In 1990, the year before the collapse of the Soviet Union, I attended an economic conference in Moscow.
Like my father during his visits to the U.S.S.R. in the early 1930s, I was astonished and appalled by what I saw.
Simple necessities, such as toilet paper, were in short supply. In fact, there was none at all in the airport bathroom stalls for fear it would be stolen. Visitors using the facilities had to request a portion of tissue from an attendant beforehand.
When I walked into one of Moscow’s giant department stores, there was next to nothing on the shelves. For those shoppers who were lucky enough to find something they actually wanted to buy, the purchase process was maddening and time-consuming.
Although the government provided universal healthcare, I never met anyone who wanted to stay in a Soviet hospital. Medical services might have been “free,” but the quality of care was notoriously poor.

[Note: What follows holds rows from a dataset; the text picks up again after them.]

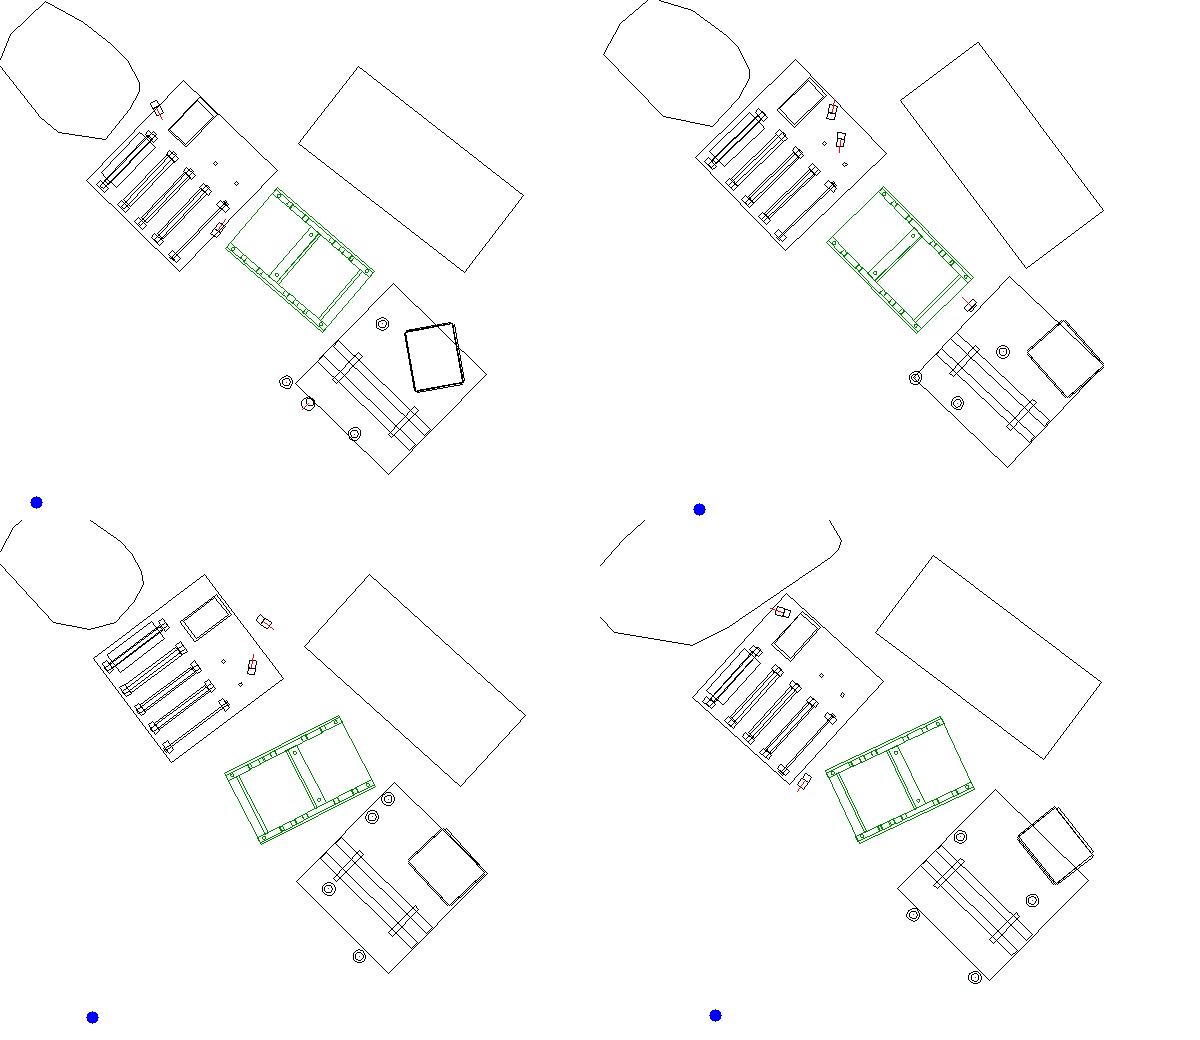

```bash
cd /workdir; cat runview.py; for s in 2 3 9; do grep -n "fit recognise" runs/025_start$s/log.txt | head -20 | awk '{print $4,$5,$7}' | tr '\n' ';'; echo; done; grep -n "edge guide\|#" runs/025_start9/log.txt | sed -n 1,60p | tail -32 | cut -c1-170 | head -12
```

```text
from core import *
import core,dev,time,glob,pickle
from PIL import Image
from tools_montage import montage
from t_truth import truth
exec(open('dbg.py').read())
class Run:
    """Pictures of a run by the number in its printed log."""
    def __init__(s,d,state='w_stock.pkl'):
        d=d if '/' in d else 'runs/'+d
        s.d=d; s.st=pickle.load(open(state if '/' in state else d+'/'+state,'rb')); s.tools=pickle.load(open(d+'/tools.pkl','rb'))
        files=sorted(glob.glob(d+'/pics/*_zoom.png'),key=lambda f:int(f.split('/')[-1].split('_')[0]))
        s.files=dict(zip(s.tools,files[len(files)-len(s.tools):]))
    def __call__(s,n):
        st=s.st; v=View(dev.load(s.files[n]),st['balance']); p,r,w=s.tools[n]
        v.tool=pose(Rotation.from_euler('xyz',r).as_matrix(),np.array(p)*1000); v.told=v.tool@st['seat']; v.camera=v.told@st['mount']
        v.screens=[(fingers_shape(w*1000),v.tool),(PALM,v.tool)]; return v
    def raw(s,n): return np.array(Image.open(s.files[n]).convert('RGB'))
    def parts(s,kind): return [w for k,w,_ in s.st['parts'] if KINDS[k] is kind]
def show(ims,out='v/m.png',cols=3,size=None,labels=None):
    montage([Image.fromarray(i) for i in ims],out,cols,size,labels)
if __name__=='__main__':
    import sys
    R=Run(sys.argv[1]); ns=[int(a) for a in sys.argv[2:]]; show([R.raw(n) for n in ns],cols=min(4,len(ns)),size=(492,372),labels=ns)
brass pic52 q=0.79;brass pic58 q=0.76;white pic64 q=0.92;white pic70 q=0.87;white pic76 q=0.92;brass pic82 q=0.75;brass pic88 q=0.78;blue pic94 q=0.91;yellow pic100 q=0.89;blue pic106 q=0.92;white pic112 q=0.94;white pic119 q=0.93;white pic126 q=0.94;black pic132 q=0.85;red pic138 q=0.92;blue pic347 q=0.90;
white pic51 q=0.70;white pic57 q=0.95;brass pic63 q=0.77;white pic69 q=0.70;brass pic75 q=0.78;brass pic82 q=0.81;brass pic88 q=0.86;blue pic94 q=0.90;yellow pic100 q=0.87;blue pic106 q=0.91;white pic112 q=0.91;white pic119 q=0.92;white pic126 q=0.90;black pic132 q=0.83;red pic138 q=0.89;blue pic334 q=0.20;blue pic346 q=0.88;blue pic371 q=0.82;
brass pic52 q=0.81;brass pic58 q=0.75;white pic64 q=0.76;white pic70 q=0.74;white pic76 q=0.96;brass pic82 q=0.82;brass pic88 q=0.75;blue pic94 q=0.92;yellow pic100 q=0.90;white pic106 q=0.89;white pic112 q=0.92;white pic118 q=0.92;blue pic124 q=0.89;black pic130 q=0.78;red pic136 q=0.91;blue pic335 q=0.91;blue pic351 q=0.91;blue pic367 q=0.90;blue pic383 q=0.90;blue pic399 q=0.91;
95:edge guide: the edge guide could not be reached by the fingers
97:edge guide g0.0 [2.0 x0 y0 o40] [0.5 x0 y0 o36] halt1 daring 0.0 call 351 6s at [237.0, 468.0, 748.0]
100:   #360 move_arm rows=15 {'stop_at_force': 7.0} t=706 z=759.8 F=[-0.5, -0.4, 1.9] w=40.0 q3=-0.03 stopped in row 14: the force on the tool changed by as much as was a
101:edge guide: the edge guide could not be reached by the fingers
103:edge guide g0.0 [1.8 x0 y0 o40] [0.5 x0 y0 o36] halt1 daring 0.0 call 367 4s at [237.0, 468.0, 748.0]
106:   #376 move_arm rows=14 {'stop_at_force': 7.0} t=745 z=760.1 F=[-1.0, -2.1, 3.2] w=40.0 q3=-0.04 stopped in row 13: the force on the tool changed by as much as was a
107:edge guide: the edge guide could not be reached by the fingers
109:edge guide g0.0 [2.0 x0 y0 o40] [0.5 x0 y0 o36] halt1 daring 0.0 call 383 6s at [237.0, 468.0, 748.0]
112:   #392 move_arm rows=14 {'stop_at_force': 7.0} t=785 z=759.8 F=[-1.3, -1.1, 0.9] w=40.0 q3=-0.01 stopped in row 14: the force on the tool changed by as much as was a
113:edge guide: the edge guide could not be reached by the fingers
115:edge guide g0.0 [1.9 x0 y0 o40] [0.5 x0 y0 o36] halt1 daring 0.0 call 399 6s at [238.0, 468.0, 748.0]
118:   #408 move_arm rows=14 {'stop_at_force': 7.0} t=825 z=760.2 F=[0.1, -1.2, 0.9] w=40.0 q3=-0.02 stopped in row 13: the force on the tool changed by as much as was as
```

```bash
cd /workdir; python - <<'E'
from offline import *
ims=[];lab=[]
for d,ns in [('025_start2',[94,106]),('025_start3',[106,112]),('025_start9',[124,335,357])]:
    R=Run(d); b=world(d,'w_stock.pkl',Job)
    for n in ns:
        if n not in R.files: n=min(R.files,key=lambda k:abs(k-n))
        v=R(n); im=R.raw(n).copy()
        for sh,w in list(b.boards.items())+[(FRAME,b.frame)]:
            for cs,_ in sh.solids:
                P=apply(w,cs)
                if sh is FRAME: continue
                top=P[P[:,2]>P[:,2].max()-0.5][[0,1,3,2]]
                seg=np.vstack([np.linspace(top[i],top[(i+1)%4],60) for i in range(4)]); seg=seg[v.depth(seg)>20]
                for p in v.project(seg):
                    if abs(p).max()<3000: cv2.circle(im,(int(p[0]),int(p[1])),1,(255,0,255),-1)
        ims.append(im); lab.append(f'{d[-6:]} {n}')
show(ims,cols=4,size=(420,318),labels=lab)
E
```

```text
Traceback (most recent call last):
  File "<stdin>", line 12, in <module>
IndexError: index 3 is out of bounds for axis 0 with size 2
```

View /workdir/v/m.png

My experiences in the Soviet Union underscore why economic freedom is so important for all of us.
Nations with the greatest degree of economic freedom tend to have citizens who are much better off in every way.
No centralized government, no matter how big, how smart or how powerful, can effectively and efficiently control much of society in a beneficial way. On the contrary, big governments are inherently inefficient and harmful.

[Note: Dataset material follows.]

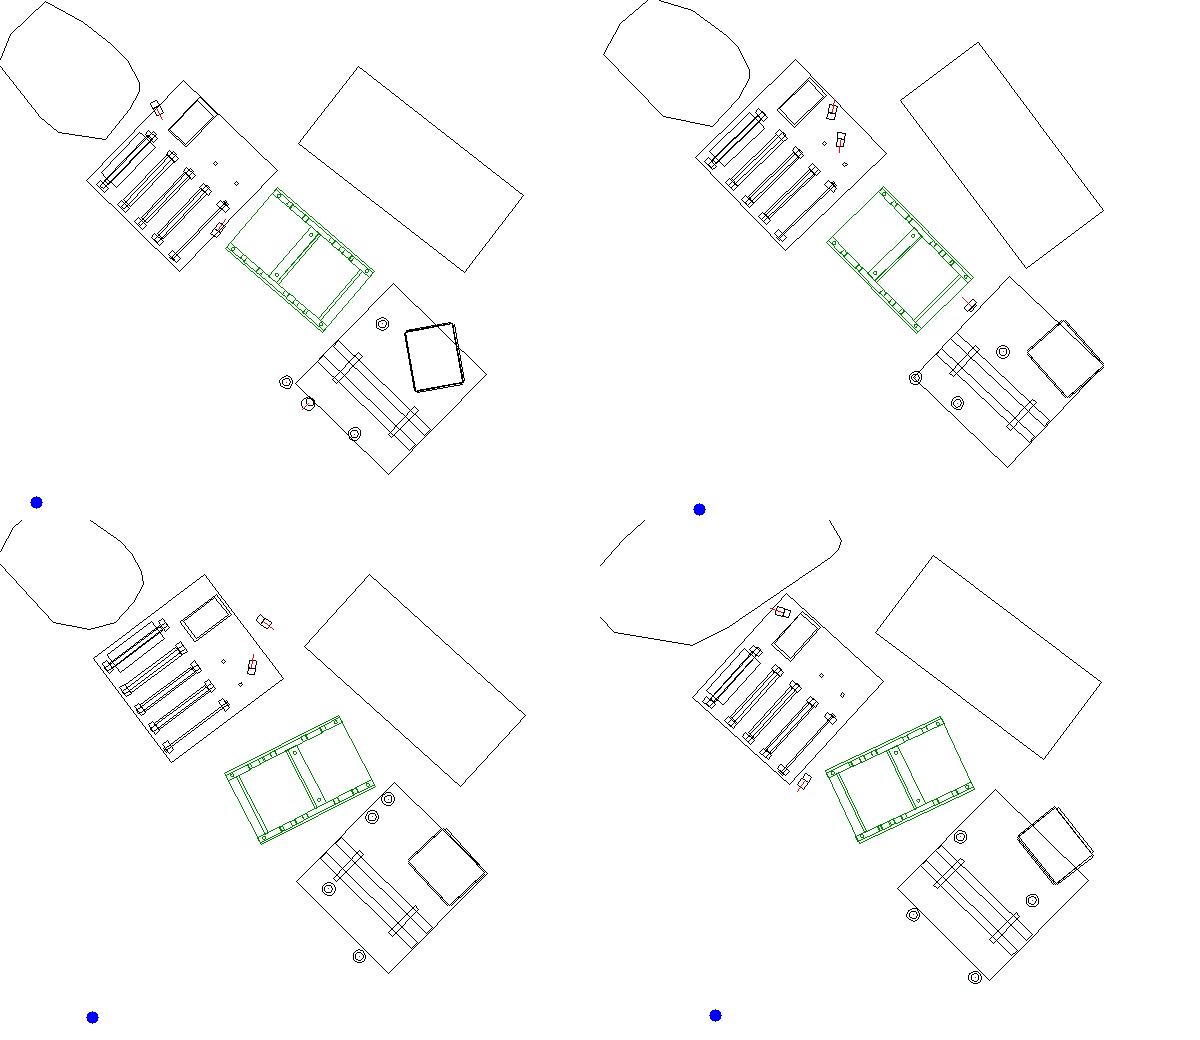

And yet, the tendency of our own government here in the U.S. has been to grow bigger and bigger, controlling more and more. This is why America keeps dropping in the annual ranking of economic freedom.
Citizens who over-rely on their government to do everything not only become dependent on their government, they end up having to do whatever the government demands. In the meantime, their initiative and self-respect are destroyed.
It was President Franklin Roosevelt who said: “Continued dependence on [government support] induces a spiritual and moral disintegration fundamentally destructive to the national fiber. To dole out relief in this way is to administer a narcotic, a subtle destroyer of the human spirit.”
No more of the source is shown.